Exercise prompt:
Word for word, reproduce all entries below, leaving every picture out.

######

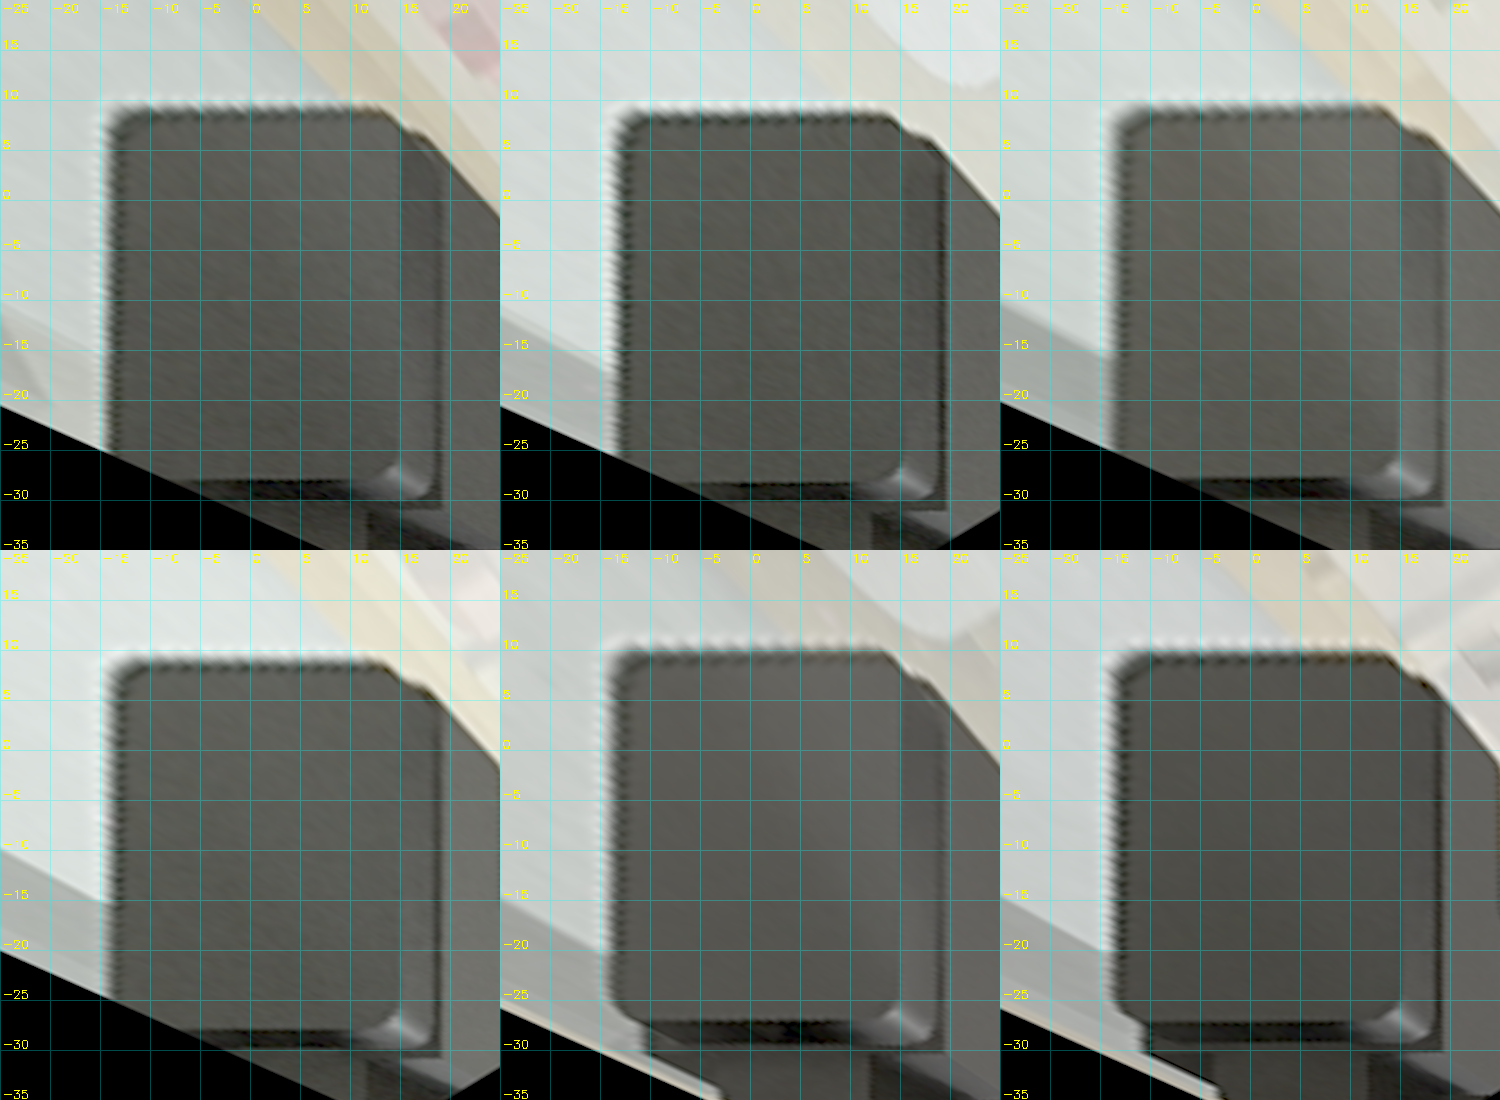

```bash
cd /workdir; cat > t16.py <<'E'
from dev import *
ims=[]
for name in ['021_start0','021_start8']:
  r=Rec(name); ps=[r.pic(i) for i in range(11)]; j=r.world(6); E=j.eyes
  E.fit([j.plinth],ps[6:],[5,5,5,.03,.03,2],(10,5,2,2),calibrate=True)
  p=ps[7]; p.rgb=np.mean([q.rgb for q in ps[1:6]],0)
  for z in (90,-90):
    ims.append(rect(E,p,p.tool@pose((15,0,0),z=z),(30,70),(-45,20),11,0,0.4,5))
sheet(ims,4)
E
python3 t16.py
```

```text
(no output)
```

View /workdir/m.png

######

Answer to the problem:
```bash
cd /workdir; cat > t16.py <<'E'
from dev import *
ims=[]
for name in ['021_start0','021_start8']:
  r=Rec(name); ps=[r.pic(i) for i in range(11)]; j=r.world(6); E=j.eyes
  E.fit([j.plinth],ps[6:],[5,5,5,.03,.03,2],(10,5,2,2),calibrate=True)
  p=ps[7]; p.rgb=np.mean([q.rgb for q in ps[1:6]],0)
  for z in (90,-90):
    ims.append(rect(E,p,p.tool@pose((15,0,0),z=z),(30,70),(-45,20),11,0,0.4,5))
sheet(ims,4)
E
python3 t16.py
```

```text
(no output)
```

View /workdir/m.png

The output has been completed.